So yeah, there are a lot of points there.

* The neurons that report what your eyes are seeing try to save energy by not firing when they don’t detect a change
* On high-contrast spots (black-yellow and blue-white) they rapidly work out that the image is no longer changing and stop firing quickly
* Because the contrast is high, the amount of neural activity is high
* On low-contrast spots (black-blue and white-yellow), it takes longer to work out that the image is no longer changing and keep firing for longer.
* Because the contrast is low, the amount of neural activity is lower.

This means that the highest activity regions in your vision will *start out* at the black-yellow and blue-white boundaries, but since that activity falls off rapidly, it’ll fall below the activity level of the low-contrast boundaries. Which means the “high activity” region in your vision changes. Your brain’s image processing methodology apparently identifies that as movement. And it also identifies a lot of things moving in unison as one larger thing, which makes the whole discs appear to spin.

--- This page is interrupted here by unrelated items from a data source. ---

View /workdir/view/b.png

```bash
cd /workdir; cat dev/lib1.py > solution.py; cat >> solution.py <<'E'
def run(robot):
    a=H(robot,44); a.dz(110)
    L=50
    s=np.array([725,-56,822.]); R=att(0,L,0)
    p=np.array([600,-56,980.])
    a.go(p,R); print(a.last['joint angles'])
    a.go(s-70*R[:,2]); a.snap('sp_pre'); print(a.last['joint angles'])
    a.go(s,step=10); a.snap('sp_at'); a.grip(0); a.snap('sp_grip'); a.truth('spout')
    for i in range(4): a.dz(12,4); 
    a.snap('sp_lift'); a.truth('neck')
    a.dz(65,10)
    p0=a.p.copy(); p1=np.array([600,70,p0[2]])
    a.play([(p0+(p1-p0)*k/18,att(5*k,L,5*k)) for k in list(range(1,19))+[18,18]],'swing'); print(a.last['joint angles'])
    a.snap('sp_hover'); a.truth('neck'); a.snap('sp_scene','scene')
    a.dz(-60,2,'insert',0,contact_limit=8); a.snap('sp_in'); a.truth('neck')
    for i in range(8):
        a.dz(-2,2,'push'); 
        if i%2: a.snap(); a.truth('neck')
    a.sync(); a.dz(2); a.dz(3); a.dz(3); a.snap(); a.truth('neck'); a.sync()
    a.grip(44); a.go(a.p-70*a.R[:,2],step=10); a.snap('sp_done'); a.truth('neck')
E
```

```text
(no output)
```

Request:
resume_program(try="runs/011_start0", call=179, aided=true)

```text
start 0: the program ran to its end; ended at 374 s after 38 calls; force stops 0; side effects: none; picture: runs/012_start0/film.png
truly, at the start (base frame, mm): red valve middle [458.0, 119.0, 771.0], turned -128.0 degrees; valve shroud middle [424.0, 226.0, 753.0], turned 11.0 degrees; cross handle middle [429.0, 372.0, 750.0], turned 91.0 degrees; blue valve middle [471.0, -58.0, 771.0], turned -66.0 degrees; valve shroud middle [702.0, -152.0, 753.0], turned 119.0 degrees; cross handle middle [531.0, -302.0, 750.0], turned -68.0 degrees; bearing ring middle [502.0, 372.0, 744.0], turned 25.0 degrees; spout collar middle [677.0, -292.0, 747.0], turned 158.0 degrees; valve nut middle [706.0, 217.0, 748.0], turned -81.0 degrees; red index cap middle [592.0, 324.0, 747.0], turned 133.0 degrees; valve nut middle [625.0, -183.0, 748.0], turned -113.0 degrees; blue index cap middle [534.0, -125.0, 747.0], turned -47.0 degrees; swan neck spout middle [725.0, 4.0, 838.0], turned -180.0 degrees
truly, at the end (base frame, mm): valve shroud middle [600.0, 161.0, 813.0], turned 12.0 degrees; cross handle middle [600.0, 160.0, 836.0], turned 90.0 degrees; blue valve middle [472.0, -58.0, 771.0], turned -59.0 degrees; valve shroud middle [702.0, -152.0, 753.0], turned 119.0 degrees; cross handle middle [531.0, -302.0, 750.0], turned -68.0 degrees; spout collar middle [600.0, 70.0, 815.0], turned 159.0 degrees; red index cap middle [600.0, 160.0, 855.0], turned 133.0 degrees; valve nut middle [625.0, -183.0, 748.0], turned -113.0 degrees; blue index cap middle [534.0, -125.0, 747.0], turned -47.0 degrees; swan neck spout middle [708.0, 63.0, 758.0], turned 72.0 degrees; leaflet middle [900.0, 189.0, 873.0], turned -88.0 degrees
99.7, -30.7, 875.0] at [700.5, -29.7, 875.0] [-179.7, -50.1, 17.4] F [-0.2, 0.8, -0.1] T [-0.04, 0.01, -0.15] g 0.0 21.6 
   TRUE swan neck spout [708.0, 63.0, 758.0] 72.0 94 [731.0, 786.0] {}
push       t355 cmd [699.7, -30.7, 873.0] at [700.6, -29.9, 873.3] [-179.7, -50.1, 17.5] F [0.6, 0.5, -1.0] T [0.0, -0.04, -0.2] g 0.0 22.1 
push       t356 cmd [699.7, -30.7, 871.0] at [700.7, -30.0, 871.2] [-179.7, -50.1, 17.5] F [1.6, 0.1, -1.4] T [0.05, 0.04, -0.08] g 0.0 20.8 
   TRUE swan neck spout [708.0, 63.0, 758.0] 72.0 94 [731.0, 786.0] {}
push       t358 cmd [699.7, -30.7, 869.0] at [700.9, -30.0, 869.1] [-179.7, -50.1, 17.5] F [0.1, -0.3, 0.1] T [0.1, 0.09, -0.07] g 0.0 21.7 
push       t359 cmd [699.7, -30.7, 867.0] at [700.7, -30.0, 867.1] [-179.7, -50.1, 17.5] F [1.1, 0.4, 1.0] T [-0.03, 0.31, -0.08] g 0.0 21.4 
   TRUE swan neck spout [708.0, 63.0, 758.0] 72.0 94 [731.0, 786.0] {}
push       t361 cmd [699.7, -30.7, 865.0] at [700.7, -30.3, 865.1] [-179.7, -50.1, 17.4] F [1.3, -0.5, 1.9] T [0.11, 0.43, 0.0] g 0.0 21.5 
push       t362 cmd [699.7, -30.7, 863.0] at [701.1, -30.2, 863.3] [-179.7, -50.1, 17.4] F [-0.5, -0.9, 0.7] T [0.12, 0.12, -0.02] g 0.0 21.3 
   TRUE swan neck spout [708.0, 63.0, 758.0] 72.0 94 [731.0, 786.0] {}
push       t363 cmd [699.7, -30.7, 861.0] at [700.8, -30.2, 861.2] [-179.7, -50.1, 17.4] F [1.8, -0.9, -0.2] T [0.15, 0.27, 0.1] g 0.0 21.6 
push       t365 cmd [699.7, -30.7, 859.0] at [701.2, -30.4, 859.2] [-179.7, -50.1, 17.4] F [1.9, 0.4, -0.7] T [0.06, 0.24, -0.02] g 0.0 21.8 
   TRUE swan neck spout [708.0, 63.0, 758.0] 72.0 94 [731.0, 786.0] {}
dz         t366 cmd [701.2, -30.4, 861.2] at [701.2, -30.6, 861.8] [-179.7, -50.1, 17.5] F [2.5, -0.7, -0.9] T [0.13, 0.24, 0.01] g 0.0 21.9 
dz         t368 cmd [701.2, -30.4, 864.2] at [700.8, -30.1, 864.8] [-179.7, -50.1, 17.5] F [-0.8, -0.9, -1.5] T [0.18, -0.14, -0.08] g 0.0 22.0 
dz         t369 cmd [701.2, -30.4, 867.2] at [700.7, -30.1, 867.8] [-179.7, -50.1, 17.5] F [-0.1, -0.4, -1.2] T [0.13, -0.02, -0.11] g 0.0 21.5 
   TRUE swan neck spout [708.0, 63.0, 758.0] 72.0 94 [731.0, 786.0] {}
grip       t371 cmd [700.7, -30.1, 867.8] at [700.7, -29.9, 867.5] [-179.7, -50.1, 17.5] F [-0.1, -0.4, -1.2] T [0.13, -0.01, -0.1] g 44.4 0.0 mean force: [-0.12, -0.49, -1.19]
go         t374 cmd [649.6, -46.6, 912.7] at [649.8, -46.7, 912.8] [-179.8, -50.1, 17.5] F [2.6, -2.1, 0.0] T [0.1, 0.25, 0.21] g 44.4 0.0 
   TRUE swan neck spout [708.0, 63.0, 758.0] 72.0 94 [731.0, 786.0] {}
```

Your vision is not like a camera; your brain does a *lot* of post-processing on it. You only have a tiny patch of sharp vision https://en.wikipedia.org/wiki/Fovea_centralis (about twice the size of your thumbnail held at arm’s length), and your eyes [dart around involuntarily](https://en.wikipedia.org/wiki/Saccade) to sample additional data. Your brain uses that, the blurry data from your peripheral vision, and what you *expect* to see to paint over the rest of your field of vision, including the [blind spot that all vertebrates have](https://en.wikipedia.org/wiki/Blind_spot_(vision)).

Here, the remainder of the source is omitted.